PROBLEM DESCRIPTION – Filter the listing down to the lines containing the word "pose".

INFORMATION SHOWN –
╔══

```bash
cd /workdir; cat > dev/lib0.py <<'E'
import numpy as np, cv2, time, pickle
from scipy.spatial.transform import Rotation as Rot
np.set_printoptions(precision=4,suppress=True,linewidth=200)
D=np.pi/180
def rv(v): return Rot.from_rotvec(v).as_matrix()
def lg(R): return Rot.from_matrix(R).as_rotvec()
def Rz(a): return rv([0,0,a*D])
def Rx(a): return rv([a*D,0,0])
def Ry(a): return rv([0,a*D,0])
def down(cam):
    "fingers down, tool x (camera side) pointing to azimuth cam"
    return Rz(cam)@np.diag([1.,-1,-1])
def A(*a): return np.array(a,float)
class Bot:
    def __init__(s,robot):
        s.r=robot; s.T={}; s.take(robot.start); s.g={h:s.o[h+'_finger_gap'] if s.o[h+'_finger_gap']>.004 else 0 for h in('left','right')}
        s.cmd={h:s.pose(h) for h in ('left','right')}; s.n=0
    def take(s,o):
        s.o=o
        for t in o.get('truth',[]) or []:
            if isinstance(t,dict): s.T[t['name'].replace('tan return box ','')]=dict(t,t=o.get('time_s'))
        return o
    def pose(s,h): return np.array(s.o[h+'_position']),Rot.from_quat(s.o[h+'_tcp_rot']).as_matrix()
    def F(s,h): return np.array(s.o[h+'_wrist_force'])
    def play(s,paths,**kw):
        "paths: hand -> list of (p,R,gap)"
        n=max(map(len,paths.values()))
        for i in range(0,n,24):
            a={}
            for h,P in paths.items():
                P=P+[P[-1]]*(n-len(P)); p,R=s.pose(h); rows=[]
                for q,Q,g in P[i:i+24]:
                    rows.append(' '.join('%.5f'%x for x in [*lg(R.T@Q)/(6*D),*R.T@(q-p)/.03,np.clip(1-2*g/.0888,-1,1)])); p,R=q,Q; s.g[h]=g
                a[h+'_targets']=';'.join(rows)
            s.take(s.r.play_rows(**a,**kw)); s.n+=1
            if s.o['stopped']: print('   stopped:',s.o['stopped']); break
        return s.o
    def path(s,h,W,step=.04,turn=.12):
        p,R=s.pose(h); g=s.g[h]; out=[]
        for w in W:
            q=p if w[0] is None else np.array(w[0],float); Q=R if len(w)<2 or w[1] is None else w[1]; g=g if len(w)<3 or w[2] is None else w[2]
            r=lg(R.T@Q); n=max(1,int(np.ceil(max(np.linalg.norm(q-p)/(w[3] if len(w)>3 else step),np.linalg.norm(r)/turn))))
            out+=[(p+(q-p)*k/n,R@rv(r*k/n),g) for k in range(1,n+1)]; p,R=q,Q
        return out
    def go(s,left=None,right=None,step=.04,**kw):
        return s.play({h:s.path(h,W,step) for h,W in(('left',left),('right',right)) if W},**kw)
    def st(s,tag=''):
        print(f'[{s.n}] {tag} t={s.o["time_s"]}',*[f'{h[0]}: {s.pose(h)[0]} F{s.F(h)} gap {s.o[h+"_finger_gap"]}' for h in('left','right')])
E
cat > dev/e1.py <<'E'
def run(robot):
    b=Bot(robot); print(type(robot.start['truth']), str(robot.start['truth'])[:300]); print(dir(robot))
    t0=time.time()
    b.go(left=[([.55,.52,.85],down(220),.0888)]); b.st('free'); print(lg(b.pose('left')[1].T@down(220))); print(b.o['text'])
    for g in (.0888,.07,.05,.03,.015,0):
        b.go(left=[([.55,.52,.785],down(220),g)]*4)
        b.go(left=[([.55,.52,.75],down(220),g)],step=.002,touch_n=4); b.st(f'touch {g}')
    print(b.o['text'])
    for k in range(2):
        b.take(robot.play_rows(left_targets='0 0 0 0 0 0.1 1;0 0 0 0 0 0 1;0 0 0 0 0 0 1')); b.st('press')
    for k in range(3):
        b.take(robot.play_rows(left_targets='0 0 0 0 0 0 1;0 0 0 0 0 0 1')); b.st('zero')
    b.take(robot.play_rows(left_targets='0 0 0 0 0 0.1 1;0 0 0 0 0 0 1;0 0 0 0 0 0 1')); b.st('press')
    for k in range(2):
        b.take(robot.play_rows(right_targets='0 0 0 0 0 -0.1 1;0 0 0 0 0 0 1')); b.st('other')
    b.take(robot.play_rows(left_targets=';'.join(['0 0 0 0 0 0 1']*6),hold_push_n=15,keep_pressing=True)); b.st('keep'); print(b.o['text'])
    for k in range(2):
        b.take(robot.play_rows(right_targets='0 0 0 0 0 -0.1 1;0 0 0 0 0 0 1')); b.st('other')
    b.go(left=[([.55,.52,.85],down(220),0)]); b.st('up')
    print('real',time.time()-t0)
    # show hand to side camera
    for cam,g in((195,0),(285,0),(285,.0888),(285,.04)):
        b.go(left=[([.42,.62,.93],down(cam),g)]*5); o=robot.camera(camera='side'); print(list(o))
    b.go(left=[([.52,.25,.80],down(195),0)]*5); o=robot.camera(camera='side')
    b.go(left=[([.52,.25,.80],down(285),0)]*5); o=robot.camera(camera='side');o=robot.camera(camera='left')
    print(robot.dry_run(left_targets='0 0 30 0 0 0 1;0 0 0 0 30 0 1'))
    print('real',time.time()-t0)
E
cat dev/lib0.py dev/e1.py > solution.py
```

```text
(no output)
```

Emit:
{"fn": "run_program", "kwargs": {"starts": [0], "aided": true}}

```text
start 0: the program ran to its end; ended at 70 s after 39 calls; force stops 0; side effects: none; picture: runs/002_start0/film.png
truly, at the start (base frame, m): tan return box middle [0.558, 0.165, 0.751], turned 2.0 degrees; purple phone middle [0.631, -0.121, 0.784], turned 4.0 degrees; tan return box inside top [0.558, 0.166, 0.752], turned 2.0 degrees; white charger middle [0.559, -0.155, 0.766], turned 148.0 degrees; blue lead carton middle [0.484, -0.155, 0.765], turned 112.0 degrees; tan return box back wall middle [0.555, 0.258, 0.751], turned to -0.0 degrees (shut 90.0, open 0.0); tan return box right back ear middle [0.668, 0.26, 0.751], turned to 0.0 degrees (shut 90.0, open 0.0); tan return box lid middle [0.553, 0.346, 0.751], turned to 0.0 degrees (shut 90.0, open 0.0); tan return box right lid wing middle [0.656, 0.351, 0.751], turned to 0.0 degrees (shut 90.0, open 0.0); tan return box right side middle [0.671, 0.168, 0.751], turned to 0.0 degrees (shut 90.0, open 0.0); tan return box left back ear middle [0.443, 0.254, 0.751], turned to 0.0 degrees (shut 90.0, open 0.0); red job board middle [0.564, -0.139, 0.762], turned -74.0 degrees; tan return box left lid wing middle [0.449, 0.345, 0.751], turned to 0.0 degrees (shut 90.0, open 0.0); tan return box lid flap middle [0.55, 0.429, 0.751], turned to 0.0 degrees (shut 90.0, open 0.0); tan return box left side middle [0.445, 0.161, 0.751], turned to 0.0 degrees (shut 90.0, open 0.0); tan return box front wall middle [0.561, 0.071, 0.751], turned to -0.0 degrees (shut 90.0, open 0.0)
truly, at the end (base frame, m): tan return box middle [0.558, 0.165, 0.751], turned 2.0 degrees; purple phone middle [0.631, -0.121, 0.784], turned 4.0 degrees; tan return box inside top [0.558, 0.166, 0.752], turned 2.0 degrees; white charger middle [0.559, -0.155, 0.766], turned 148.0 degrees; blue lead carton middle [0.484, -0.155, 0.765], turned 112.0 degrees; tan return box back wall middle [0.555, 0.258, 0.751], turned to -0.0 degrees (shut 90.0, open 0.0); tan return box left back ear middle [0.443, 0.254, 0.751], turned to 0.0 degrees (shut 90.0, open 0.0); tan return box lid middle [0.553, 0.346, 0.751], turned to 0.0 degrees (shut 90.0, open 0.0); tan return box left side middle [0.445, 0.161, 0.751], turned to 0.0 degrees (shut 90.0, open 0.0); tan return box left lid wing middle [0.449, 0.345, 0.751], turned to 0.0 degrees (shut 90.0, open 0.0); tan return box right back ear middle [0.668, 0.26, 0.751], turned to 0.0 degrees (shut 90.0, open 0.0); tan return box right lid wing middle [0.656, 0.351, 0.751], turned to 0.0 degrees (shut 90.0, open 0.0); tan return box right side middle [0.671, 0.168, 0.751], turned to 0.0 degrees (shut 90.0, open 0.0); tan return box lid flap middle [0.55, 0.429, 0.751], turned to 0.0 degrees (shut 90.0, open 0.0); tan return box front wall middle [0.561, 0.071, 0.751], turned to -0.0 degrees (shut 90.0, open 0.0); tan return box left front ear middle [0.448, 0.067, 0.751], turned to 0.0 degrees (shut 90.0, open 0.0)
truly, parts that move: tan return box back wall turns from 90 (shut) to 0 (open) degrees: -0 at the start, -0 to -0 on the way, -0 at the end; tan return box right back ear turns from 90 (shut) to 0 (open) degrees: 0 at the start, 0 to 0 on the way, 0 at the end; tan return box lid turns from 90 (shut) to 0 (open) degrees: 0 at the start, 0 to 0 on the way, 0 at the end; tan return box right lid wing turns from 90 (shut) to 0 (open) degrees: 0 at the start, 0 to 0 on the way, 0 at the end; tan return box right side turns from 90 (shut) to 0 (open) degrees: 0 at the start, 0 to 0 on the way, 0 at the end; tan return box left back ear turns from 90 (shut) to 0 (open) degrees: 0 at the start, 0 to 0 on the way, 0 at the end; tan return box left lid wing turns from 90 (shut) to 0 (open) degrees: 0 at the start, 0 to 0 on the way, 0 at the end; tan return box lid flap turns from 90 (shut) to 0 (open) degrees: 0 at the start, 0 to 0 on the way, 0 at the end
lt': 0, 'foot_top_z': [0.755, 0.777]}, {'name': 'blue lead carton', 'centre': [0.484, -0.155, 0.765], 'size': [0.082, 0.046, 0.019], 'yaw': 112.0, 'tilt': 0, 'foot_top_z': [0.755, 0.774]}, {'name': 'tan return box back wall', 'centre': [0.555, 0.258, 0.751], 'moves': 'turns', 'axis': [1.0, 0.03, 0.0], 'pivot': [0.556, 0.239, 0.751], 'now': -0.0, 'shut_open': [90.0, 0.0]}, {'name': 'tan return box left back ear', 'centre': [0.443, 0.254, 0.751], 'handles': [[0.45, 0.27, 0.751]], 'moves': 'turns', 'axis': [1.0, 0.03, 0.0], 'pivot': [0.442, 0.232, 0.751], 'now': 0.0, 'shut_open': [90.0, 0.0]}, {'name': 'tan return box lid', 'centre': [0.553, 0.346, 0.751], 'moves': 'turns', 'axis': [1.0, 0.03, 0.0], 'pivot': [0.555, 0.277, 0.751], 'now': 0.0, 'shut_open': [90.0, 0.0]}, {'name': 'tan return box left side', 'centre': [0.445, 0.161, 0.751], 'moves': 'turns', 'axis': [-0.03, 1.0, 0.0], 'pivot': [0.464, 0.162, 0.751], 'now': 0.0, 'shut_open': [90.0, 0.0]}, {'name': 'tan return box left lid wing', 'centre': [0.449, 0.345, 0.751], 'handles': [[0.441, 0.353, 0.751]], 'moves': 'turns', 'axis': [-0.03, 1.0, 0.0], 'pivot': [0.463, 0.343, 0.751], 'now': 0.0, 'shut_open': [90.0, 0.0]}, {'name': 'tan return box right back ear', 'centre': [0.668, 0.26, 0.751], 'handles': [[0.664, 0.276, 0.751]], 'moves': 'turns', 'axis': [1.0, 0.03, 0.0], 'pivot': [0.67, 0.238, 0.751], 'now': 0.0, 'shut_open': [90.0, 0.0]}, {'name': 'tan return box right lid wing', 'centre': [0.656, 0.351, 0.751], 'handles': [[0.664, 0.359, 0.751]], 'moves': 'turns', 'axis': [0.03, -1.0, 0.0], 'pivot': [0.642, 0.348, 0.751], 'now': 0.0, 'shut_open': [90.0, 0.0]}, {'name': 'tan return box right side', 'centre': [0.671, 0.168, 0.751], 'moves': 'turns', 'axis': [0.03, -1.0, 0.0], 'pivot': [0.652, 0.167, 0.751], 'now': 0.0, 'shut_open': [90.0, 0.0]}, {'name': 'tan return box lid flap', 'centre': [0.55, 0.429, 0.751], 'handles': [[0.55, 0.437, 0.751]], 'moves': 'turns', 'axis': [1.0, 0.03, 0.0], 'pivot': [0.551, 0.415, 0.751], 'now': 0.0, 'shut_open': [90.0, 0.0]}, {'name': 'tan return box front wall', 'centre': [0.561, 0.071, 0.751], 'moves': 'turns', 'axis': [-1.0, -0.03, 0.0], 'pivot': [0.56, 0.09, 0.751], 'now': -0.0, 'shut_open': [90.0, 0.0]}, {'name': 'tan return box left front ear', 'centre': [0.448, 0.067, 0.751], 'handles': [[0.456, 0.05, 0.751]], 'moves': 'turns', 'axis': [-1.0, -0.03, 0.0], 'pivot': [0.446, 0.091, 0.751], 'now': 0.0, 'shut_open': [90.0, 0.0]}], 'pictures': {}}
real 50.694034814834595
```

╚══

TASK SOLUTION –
        s.cmd={h:s.pose(h) for h in ('left','right')}; s.n=0
    def pose(s,h): return np.array(s.o[h+'_position']),Rot.from_quat(s.o[h+'_tcp_rot']).as_matrix()
                P=P+[P[-1]]*(n-len(P)); p,R=s.pose(h); rows=[]
        p,R=s.pose(h); g=s.g[h]; out=[]
        print(f'[{s.n}] {tag} t={s.o["time_s"]}',*[f'{h[0]}: {s.pose(h)[0]} F{s.F(h)} gap {s.o[h+"_finger_gap"]}' for h in('left','right')])
    b.go(left=[([.55,.52,.85],down(220),.0888)]); b.st('free'); print(lg(b.pose('left')[1].T@down(220))); print(b.o['text'])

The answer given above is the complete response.